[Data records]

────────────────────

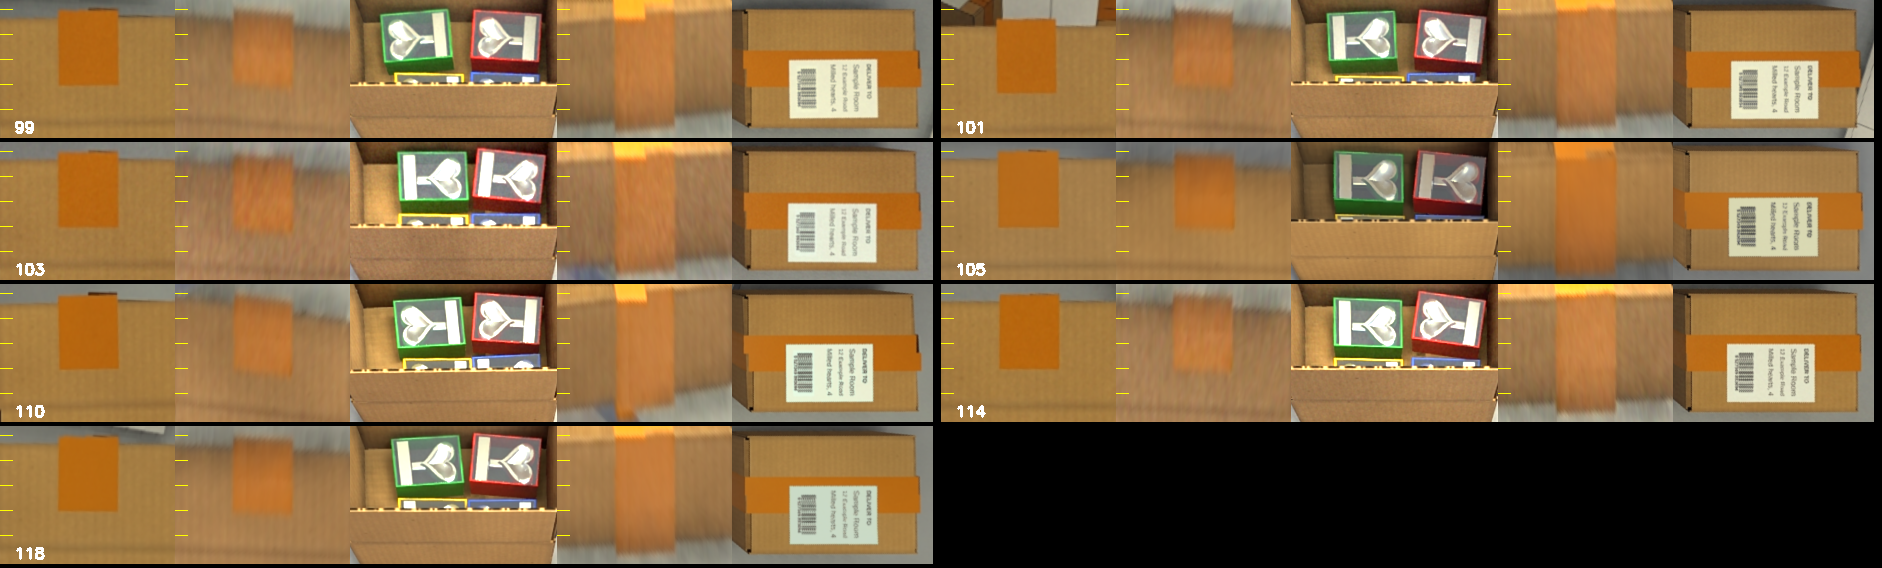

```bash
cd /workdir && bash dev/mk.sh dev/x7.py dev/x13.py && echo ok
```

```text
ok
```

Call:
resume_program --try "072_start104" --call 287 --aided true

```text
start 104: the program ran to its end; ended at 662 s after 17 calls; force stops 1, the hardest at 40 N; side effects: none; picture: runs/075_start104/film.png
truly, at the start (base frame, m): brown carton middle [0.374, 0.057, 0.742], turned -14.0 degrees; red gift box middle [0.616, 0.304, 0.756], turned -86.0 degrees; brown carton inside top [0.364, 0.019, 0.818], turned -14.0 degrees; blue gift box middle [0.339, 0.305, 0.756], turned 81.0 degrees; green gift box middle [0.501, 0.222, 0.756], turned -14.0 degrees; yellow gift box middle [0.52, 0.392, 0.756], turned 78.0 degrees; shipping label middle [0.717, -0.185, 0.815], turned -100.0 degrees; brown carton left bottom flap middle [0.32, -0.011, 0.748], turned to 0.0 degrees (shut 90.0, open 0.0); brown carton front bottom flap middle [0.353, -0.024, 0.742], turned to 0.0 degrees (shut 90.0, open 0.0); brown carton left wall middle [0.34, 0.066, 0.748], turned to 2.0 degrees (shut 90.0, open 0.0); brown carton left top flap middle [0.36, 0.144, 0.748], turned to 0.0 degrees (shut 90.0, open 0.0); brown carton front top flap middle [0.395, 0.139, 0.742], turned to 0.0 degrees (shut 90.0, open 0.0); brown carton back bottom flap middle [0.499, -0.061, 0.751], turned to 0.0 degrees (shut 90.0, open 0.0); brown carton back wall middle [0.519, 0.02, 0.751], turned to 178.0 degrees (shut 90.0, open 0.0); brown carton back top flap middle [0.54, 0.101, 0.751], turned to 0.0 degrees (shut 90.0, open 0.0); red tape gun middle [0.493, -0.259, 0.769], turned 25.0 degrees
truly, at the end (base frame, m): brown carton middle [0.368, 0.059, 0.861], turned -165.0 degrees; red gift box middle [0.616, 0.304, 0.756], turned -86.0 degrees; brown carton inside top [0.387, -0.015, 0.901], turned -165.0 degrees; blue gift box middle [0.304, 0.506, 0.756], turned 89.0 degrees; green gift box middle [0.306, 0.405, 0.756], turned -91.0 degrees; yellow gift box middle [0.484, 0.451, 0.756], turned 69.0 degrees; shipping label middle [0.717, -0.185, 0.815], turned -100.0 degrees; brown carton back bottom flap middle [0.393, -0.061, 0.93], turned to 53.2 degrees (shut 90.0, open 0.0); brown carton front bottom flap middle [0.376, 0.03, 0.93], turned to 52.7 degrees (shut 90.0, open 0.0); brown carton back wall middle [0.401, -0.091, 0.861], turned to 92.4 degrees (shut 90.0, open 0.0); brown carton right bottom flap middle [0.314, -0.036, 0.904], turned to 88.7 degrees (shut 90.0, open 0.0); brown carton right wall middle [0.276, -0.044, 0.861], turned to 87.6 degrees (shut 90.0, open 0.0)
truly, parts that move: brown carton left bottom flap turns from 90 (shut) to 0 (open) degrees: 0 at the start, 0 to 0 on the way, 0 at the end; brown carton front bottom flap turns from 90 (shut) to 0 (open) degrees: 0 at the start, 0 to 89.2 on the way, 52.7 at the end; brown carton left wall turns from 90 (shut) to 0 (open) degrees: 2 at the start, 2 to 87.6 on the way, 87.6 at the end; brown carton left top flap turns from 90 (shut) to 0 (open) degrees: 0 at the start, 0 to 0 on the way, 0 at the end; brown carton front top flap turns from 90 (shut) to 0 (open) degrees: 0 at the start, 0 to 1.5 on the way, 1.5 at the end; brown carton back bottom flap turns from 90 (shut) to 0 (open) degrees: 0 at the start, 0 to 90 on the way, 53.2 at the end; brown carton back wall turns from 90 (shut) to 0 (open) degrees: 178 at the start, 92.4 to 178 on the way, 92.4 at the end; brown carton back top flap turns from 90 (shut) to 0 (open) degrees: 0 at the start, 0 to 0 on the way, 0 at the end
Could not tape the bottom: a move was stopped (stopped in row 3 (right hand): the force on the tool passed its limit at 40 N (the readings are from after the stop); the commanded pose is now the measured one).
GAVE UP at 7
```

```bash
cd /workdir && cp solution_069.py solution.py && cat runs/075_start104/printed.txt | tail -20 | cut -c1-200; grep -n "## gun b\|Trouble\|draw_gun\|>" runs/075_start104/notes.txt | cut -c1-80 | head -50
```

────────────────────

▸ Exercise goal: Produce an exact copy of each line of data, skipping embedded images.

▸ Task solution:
```bash
cd /workdir && bash dev/mk.sh dev/x7.py dev/x13.py && echo ok
```

```text
ok
```

Call:
resume_program --try "072_start104" --call 287 --aided true

```text
start 104: the program ran to its end; ended at 662 s after 17 calls; force stops 1, the hardest at 40 N; side effects: none; picture: runs/075_start104/film.png
truly, at the start (base frame, m): brown carton middle [0.374, 0.057, 0.742], turned -14.0 degrees; red gift box middle [0.616, 0.304, 0.756], turned -86.0 degrees; brown carton inside top [0.364, 0.019, 0.818], turned -14.0 degrees; blue gift box middle [0.339, 0.305, 0.756], turned 81.0 degrees; green gift box middle [0.501, 0.222, 0.756], turned -14.0 degrees; yellow gift box middle [0.52, 0.392, 0.756], turned 78.0 degrees; shipping label middle [0.717, -0.185, 0.815], turned -100.0 degrees; brown carton left bottom flap middle [0.32, -0.011, 0.748], turned to 0.0 degrees (shut 90.0, open 0.0); brown carton front bottom flap middle [0.353, -0.024, 0.742], turned to 0.0 degrees (shut 90.0, open 0.0); brown carton left wall middle [0.34, 0.066, 0.748], turned to 2.0 degrees (shut 90.0, open 0.0); brown carton left top flap middle [0.36, 0.144, 0.748], turned to 0.0 degrees (shut 90.0, open 0.0); brown carton front top flap middle [0.395, 0.139, 0.742], turned to 0.0 degrees (shut 90.0, open 0.0); brown carton back bottom flap middle [0.499, -0.061, 0.751], turned to 0.0 degrees (shut 90.0, open 0.0); brown carton back wall middle [0.519, 0.02, 0.751], turned to 178.0 degrees (shut 90.0, open 0.0); brown carton back top flap middle [0.54, 0.101, 0.751], turned to 0.0 degrees (shut 90.0, open 0.0); red tape gun middle [0.493, -0.259, 0.769], turned 25.0 degrees
truly, at the end (base frame, m): brown carton middle [0.368, 0.059, 0.861], turned -165.0 degrees; red gift box middle [0.616, 0.304, 0.756], turned -86.0 degrees; brown carton inside top [0.387, -0.015, 0.901], turned -165.0 degrees; blue gift box middle [0.304, 0.506, 0.756], turned 89.0 degrees; green gift box middle [0.306, 0.405, 0.756], turned -91.0 degrees; yellow gift box middle [0.484, 0.451, 0.756], turned 69.0 degrees; shipping label middle [0.717, -0.185, 0.815], turned -100.0 degrees; brown carton back bottom flap middle [0.393, -0.061, 0.93], turned to 53.2 degrees (shut 90.0, open 0.0); brown carton front bottom flap middle [0.376, 0.03, 0.93], turned to 52.7 degrees (shut 90.0, open 0.0); brown carton back wall middle [0.401, -0.091, 0.861], turned to 92.4 degrees (shut 90.0, open 0.0); brown carton right bottom flap middle [0.314, -0.036, 0.904], turned to 88.7 degrees (shut 90.0, open 0.0); brown carton right wall middle [0.276, -0.044, 0.861], turned to 87.6 degrees (shut 90.0, open 0.0)
truly, parts that move: brown carton left bottom flap turns from 90 (shut) to 0 (open) degrees: 0 at the start, 0 to 0 on the way, 0 at the end; brown carton front bottom flap turns from 90 (shut) to 0 (open) degrees: 0 at the start, 0 to 89.2 on the way, 52.7 at the end; brown carton left wall turns from 90 (shut) to 0 (open) degrees: 2 at the start, 2 to 87.6 on the way, 87.6 at the end; brown carton left top flap turns from 90 (shut) to 0 (open) degrees: 0 at the start, 0 to 0 on the way, 0 at the end; brown carton front top flap turns from 90 (shut) to 0 (open) degrees: 0 at the start, 0 to 1.5 on the way, 1.5 at the end; brown carton back bottom flap turns from 90 (shut) to 0 (open) degrees: 0 at the start, 0 to 90 on the way, 53.2 at the end; brown carton back wall turns from 90 (shut) to 0 (open) degrees: 178 at the start, 92.4 to 178 on the way, 92.4 at the end; brown carton back top flap turns from 90 (shut) to 0 (open) degrees: 0 at the start, 0 to 0 on the way, 0 at the end
Could not tape the bottom: a move was stopped (stopped in row 3 (right hand): the force on the tool passed its limit at 40 N (the readings are from after the stop); the commanded pose is now the measured one).
GAVE UP at 7
```

```bash
cd /workdir && cp solution_069.py solution.py && cat runs/075_start104/printed.txt | tail -20 | cut -c1-200; grep -n "## gun b\|Trouble\|draw_gun\|>" runs/075_start104/notes.txt | cut -c1-80 | head -50
```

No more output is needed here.